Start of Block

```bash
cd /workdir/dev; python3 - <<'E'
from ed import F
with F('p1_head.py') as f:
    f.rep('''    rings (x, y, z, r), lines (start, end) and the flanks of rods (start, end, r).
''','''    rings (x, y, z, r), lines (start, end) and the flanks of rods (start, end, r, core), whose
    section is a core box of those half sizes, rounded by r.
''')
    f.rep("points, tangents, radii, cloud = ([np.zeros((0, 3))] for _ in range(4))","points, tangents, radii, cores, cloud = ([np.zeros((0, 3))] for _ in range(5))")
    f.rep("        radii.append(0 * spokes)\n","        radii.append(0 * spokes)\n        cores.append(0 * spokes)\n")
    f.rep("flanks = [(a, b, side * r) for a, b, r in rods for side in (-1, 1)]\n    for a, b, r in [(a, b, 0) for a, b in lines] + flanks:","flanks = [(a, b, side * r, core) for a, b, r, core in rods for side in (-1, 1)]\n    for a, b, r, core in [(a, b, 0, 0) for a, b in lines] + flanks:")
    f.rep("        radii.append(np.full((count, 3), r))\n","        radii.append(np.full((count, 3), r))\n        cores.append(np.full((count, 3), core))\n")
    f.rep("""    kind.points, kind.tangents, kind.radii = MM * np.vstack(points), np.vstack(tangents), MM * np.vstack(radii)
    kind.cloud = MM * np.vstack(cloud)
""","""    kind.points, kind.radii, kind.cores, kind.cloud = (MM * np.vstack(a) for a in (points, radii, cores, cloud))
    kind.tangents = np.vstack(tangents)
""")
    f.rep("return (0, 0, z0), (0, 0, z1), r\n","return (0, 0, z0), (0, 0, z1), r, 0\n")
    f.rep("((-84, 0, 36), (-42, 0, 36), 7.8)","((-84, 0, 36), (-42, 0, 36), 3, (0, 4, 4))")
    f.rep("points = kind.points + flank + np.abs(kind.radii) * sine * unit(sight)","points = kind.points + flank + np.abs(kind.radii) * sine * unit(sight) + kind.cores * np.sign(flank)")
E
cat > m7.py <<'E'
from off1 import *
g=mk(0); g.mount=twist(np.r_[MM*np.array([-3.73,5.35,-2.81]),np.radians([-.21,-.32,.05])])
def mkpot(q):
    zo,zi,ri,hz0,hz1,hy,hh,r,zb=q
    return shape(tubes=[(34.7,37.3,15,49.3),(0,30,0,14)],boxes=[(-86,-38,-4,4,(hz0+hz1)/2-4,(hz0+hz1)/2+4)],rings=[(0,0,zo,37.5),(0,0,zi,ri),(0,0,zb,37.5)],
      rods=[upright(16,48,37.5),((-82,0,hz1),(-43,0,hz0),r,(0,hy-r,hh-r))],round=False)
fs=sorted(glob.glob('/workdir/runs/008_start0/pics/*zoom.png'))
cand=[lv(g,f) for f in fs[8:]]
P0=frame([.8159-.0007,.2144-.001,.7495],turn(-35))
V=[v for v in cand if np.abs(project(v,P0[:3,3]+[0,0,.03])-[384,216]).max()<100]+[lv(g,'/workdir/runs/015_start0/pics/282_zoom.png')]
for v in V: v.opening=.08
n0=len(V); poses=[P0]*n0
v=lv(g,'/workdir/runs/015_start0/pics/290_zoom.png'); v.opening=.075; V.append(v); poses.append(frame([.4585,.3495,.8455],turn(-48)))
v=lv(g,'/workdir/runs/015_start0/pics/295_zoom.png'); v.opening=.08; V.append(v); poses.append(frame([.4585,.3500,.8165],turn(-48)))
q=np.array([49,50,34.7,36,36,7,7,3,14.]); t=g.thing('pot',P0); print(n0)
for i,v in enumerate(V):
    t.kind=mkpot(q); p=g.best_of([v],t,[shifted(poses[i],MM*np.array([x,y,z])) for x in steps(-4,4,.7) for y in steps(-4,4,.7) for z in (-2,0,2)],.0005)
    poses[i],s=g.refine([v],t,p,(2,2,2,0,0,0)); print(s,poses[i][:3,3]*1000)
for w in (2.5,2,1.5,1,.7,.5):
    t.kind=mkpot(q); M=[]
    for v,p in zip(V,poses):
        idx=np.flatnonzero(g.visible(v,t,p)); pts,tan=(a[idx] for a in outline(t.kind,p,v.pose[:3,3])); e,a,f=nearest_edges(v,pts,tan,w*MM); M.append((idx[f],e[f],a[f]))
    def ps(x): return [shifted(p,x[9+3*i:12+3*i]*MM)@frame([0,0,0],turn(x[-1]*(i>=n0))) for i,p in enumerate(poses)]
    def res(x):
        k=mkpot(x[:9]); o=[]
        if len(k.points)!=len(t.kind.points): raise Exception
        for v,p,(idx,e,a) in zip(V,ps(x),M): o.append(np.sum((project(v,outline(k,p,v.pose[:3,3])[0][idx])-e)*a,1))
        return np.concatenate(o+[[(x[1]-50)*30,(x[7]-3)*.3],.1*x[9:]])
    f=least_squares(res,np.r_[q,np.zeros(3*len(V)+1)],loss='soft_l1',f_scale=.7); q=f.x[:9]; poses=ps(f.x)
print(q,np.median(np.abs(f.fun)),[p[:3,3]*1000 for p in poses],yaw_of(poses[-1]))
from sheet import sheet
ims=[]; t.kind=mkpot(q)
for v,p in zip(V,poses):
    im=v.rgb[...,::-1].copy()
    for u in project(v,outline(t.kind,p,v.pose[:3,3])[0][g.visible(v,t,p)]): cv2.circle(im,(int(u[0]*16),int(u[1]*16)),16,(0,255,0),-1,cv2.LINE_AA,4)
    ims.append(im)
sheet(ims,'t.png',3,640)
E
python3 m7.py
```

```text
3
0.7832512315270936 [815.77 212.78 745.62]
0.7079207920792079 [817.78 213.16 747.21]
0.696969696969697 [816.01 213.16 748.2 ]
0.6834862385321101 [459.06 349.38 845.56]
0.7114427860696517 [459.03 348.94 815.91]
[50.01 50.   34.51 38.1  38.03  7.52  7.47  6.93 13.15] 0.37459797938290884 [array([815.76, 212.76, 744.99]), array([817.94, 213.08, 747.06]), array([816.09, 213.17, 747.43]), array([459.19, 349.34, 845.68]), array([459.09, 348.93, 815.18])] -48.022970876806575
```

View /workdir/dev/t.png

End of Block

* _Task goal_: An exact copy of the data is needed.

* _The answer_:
```bash
cd /workdir/dev; python3 - <<'E'
from ed import F
with F('p1_head.py') as f:
    f.rep('''    rings (x, y, z, r), lines (start, end) and the flanks of rods (start, end, r).
''','''    rings (x, y, z, r), lines (start, end) and the flanks of rods (start, end, r, core), whose
    section is a core box of those half sizes, rounded by r.
''')
    f.rep("points, tangents, radii, cloud = ([np.zeros((0, 3))] for _ in range(4))","points, tangents, radii, cores, cloud = ([np.zeros((0, 3))] for _ in range(5))")
    f.rep("        radii.append(0 * spokes)\n","        radii.append(0 * spokes)\n        cores.append(0 * spokes)\n")
    f.rep("flanks = [(a, b, side * r) for a, b, r in rods for side in (-1, 1)]\n    for a, b, r in [(a, b, 0) for a, b in lines] + flanks:","flanks = [(a, b, side * r, core) for a, b, r, core in rods for side in (-1, 1)]\n    for a, b, r, core in [(a, b, 0, 0) for a, b in lines] + flanks:")
    f.rep("        radii.append(np.full((count, 3), r))\n","        radii.append(np.full((count, 3), r))\n        cores.append(np.full((count, 3), core))\n")
    f.rep("""    kind.points, kind.tangents, kind.radii = MM * np.vstack(points), np.vstack(tangents), MM * np.vstack(radii)
    kind.cloud = MM * np.vstack(cloud)
""","""    kind.points, kind.radii, kind.cores, kind.cloud = (MM * np.vstack(a) for a in (points, radii, cores, cloud))
    kind.tangents = np.vstack(tangents)
""")
    f.rep("return (0, 0, z0), (0, 0, z1), r\n","return (0, 0, z0), (0, 0, z1), r, 0\n")
    f.rep("((-84, 0, 36), (-42, 0, 36), 7.8)","((-84, 0, 36), (-42, 0, 36), 3, (0, 4, 4))")
    f.rep("points = kind.points + flank + np.abs(kind.radii) * sine * unit(sight)","points = kind.points + flank + np.abs(kind.radii) * sine * unit(sight) + kind.cores * np.sign(flank)")
E
cat > m7.py <<'E'
from off1 import *
g=mk(0); g.mount=twist(np.r_[MM*np.array([-3.73,5.35,-2.81]),np.radians([-.21,-.32,.05])])
def mkpot(q):
    zo,zi,ri,hz0,hz1,hy,hh,r,zb=q
    return shape(tubes=[(34.7,37.3,15,49.3),(0,30,0,14)],boxes=[(-86,-38,-4,4,(hz0+hz1)/2-4,(hz0+hz1)/2+4)],rings=[(0,0,zo,37.5),(0,0,zi,ri),(0,0,zb,37.5)],
      rods=[upright(16,48,37.5),((-82,0,hz1),(-43,0,hz0),r,(0,hy-r,hh-r))],round=False)
fs=sorted(glob.glob('/workdir/runs/008_start0/pics/*zoom.png'))
cand=[lv(g,f) for f in fs[8:]]
P0=frame([.8159-.0007,.2144-.001,.7495],turn(-35))
V=[v for v in cand if np.abs(project(v,P0[:3,3]+[0,0,.03])-[384,216]).max()<100]+[lv(g,'/workdir/runs/015_start0/pics/282_zoom.png')]
for v in V: v.opening=.08
n0=len(V); poses=[P0]*n0
v=lv(g,'/workdir/runs/015_start0/pics/290_zoom.png'); v.opening=.075; V.append(v); poses.append(frame([.4585,.3495,.8455],turn(-48)))
v=lv(g,'/workdir/runs/015_start0/pics/295_zoom.png'); v.opening=.08; V.append(v); poses.append(frame([.4585,.3500,.8165],turn(-48)))
q=np.array([49,50,34.7,36,36,7,7,3,14.]); t=g.thing('pot',P0); print(n0)
for i,v in enumerate(V):
    t.kind=mkpot(q); p=g.best_of([v],t,[shifted(poses[i],MM*np.array([x,y,z])) for x in steps(-4,4,.7) for y in steps(-4,4,.7) for z in (-2,0,2)],.0005)
    poses[i],s=g.refine([v],t,p,(2,2,2,0,0,0)); print(s,poses[i][:3,3]*1000)
for w in (2.5,2,1.5,1,.7,.5):
    t.kind=mkpot(q); M=[]
    for v,p in zip(V,poses):
        idx=np.flatnonzero(g.visible(v,t,p)); pts,tan=(a[idx] for a in outline(t.kind,p,v.pose[:3,3])); e,a,f=nearest_edges(v,pts,tan,w*MM); M.append((idx[f],e[f],a[f]))
    def ps(x): return [shifted(p,x[9+3*i:12+3*i]*MM)@frame([0,0,0],turn(x[-1]*(i>=n0))) for i,p in enumerate(poses)]
    def res(x):
        k=mkpot(x[:9]); o=[]
        if len(k.points)!=len(t.kind.points): raise Exception
        for v,p,(idx,e,a) in zip(V,ps(x),M): o.append(np.sum((project(v,outline(k,p,v.pose[:3,3])[0][idx])-e)*a,1))
        return np.concatenate(o+[[(x[1]-50)*30,(x[7]-3)*.3],.1*x[9:]])
    f=least_squares(res,np.r_[q,np.zeros(3*len(V)+1)],loss='soft_l1',f_scale=.7); q=f.x[:9]; poses=ps(f.x)
print(q,np.median(np.abs(f.fun)),[p[:3,3]*1000 for p in poses],yaw_of(poses[-1]))
from sheet import sheet
ims=[]; t.kind=mkpot(q)
for v,p in zip(V,poses):
    im=v.rgb[...,::-1].copy()
    for u in project(v,outline(t.kind,p,v.pose[:3,3])[0][g.visible(v,t,p)]): cv2.circle(im,(int(u[0]*16),int(u[1]*16)),16,(0,255,0),-1,cv2.LINE_AA,4)
    ims.append(im)
sheet(ims,'t.png',3,640)
E
python3 m7.py
```

```text
3
0.7832512315270936 [815.77 212.78 745.62]
0.7079207920792079 [817.78 213.16 747.21]
0.696969696969697 [816.01 213.16 748.2 ]
0.6834862385321101 [459.06 349.38 845.56]
0.7114427860696517 [459.03 348.94 815.91]
[50.01 50.   34.51 38.1  38.03  7.52  7.47  6.93 13.15] 0.37459797938290884 [array([815.76, 212.76, 744.99]), array([817.94, 213.08, 747.06]), array([816.09, 213.17, 747.43]), array([459.19, 349.34, 845.68]), array([459.09, 348.93, 815.18])] -48.022970876806575
```

View /workdir/dev/t.png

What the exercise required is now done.